Duo Pengacara Senior Sujiarno Aji dan Donny Andretti Jalin Kolaborasi Strategis Tangani Kasus Narkoba dan Korupsi
SEMARANG – Dua tokoh advokat senior, Sujiarno Broto Aji, S.H., M.H. (Ketua DPD HAMI Bersatu Jawa Tengah) dan Donny Andretti, S.H., S.Kom., M.Kom. (Ketua Umum FERADI WPI), menggelar pertemuan strategis di Pelangi Resto, Jalan Singosari Raya, Semarang, pada Kamis (3/9/2026). Pertemuan ini menandai awal kolaborasi penanganan perkara-perkara besar, khususnya yang berkaitan dengan tindak pidana narkoba dan korupsi.
Dalam pertemuan yang juga dihadiri oleh jajaran tim hukum dari kedua organisasi, termasuk Advokat Markus Wijaya, S.H., Asisten Advokat Niken Palupi ( FERADI WPI ), Advokat Bagas, S.H., serta sejumlah advokat magang dari HAMI Bersatu DPD Jateng, dibahas rencana sinergi penanganan kasus-kasus kompleks. Kedua pengacara kawakan tersebut sepakat untuk menggabungkan sumber daya dan keahlian guna memberikan pendampingan hukum yang maksimal bagi klien dalam perkara berskala nasional maupun daerah.

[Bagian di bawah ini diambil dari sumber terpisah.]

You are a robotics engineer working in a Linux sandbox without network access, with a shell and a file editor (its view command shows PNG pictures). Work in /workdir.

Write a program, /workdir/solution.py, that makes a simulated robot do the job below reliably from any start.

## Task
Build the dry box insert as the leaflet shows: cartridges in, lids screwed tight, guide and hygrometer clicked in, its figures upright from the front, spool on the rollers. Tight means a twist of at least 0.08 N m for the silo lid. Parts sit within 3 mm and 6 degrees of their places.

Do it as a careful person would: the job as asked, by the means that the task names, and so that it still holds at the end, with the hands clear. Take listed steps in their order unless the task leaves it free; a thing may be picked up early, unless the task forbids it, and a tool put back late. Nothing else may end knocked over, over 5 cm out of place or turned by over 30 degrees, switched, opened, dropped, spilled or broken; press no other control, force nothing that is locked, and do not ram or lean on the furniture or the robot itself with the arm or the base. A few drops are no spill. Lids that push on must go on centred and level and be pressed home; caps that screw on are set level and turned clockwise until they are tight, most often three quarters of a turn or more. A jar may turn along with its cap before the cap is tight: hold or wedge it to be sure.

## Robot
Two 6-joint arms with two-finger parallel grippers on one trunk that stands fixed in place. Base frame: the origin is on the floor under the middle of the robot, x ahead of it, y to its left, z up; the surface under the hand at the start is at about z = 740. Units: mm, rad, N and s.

Selain fokus pada litigasi perkara berat, Sujiarno Aji dan Donny Andretti juga merancang program pengabdian masyarakat jangka panjang. Keduanya berencana mengadakan serangkaian penyuluhan hukum ke tingkat desa dan kelurahan di seluruh Jawa Tengah. Inisiatif ini bertujuan meningkatkan kesadaran hukum masyarakat akar rumput sekaligus memperkuat akses terhadap bantuan hukum secara pro bono (gratis) bagi masyarakat kurang mampu.
“Kolaborasi ini bukan sekadar urusan bisnis hukum, tetapi bentuk tanggung jawab sosial profesi advokat untuk menegakkan keadilan,” ujar salah satu pihak yang hadir dalam pertemuan tersebut.
Rencananya, langkah konkret dari kolaborasi HAMI Bersatu Jateng dan FERADI WPI ini akan segera direalisasikan dalam bentuk pembentukan tim gabungan khusus untuk kasus-kasus tertentu serta jadwal tur penyuluhan hukum ke berbagai wilayah di Jawa Tengah.
Catatan Redaksi: Sebagai media yang netral, kami membuka ruang hak jawab bagi semua pihak yang berkepentingan dengan pemberitaan ini sesuai ketentuan Undang-Undang Nomor 40 Tahun 1999 tentang Pers dan Kode Etik Jurnalistik.